Offering financial aid to children now or later is the major premise of this debate. Acceptance of that assistance will no doubt have varying degrees of response and determination by the children. That determination can drastically alter their lives and early offering by caring and thoughtful parents will usually have been weighed carefully with need and urgency considered. Knowledge of each child is balanced against potential repercussions as timing of that financial aid to children has many benefits on either side of the coin. That determination in some instances will totally be a coin flip.

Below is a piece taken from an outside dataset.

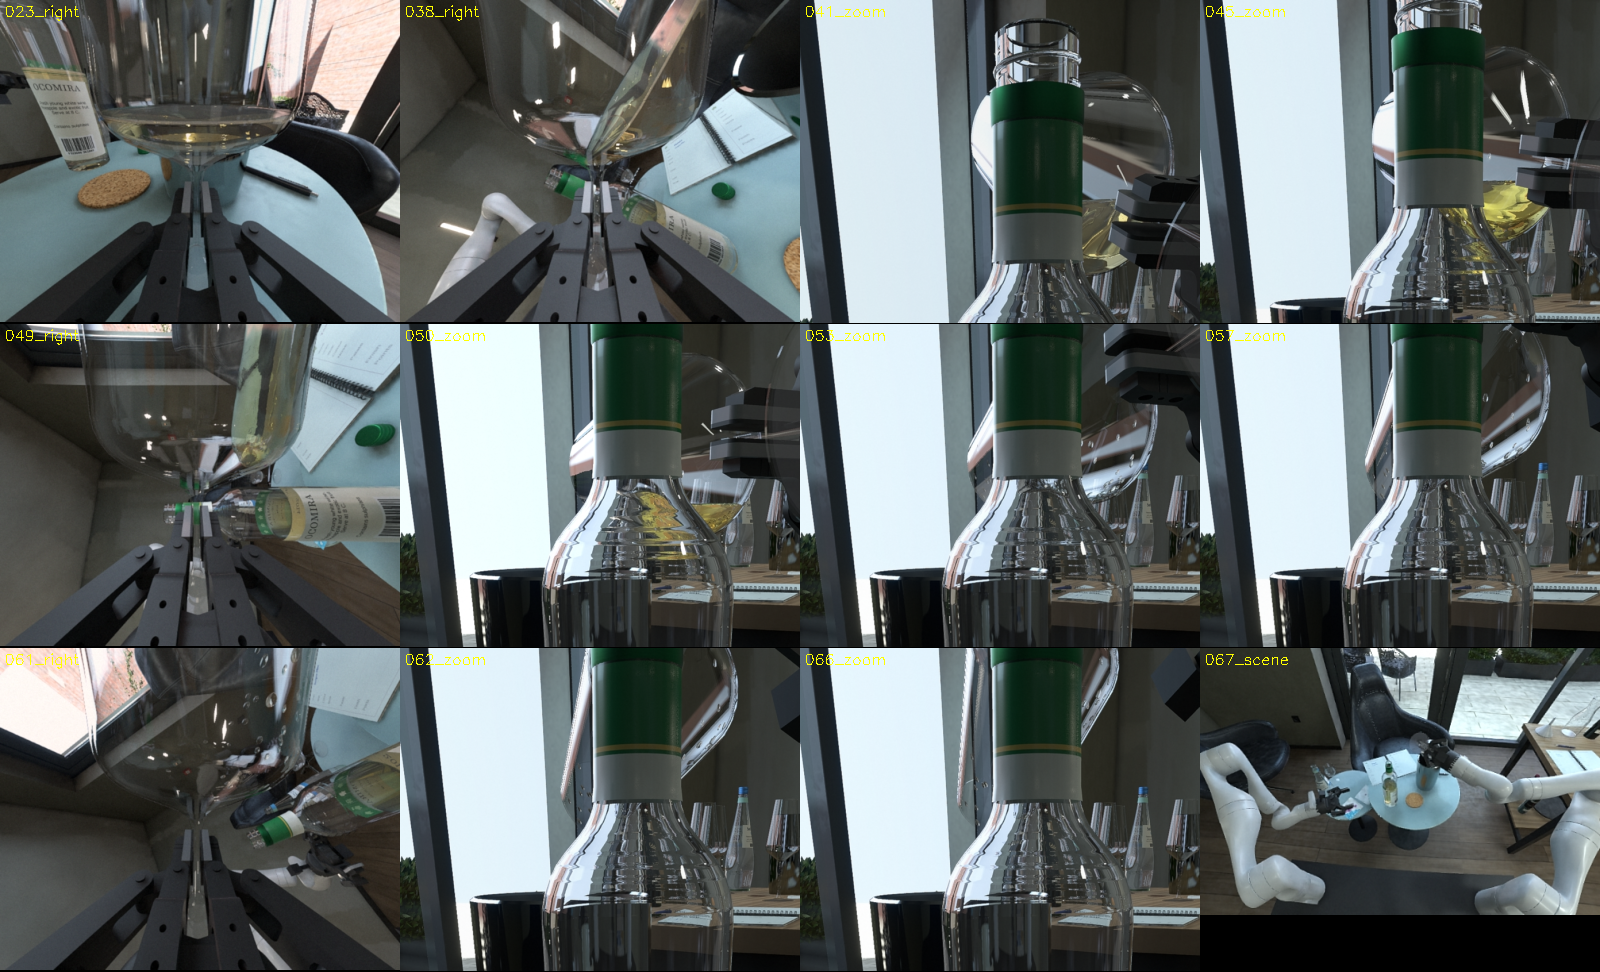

Financial planners at all levels dig in, do all of the numbers with all financial information of the day, add calculated guesstimates, for the children and their parents. The planners investigate all the tax consequences. Looking at tax brackets and governmental penalties with annual gift taxes currently at $13,000 or so per child per year with lifetime somewhere north of $300,000. These limits may move with changes in any administration in Federal, State and Local taxing bodies when their tax law writers will amend: credits, rebates, payback, forgiveness and grandfathering. Nobody knows for sure and can only predict what tomorrow will bring on a taxation basis.
Other than gifts of money, other assets are evaluated at estate date, purchase dates, estimated values. These too will with all likelihood be modified by tax law. Assets and evaluation can be compromised over time. Look at what has just transpired with the real estate and stock markets in the past months and years, tumultuous. Planners and economists were in part responsible for the debacle which destroyed, damaged, and in some cases wiped out entire estates, retirement dollars, with the consequence of devaluation to plans in general.
Examples, presented above, are compelling reasons to offer this side of the argument a staggeringly large push to come down on the side of giving “Now”. The unknown value of the future promotes present day action. Another argument for the “Now” side is a vast majority of people are not in the category where the maximum(s) will ever be met dispersed over an average size family.
Theories of financial planners usually center around the tax liabilities, possible limits regarding: Social Security, and Medicare and Look-Backs of sizable gifting or transfer of assets for prior years. Again that may be the ruling today and more pertinent the health and mental status of the elderly which can change in the blink of an eye.
The financial consequences and expenses not regularly entered into the equation are costs incurred by the children in interest expense they will be paying on a home mortgage, auto or school loans at payout rates of five percent or more while income on the un-gifted dollars at today’s rates could be less than one percent return. Or in some instances showing a negative return.
Another argument of “Now” depends on the family dynamic. Not all children are valued enough by parents and their perceived capabilities with potential vast sums of money. So this cannot be a blanket statement and we must presume this type of money transfer will not destroy the child’s outlook on life. The child will be expected to remain true to their original life path. The enrichment of their life may further a better life, freedom to pursue a dream, assist others or endow an item meaningful to a greater number of people. Parents can opt to help their children by allowing use of a second home or other property without transferring ownership to the child.
All of the preceding justification of “Now” leads to a final resolution. That unless you hold the belief that the expired parent will exist, in another meta-physical plane, overseeing and watching what happens after they leave the mortal life. How much more is the real life enjoyment of seeing the good; you as a parent can do, today, to promote a better life for the child. What is the dollar value placed on observing the result of helping out; possibly as one TV commercial puts it: “Priceless”!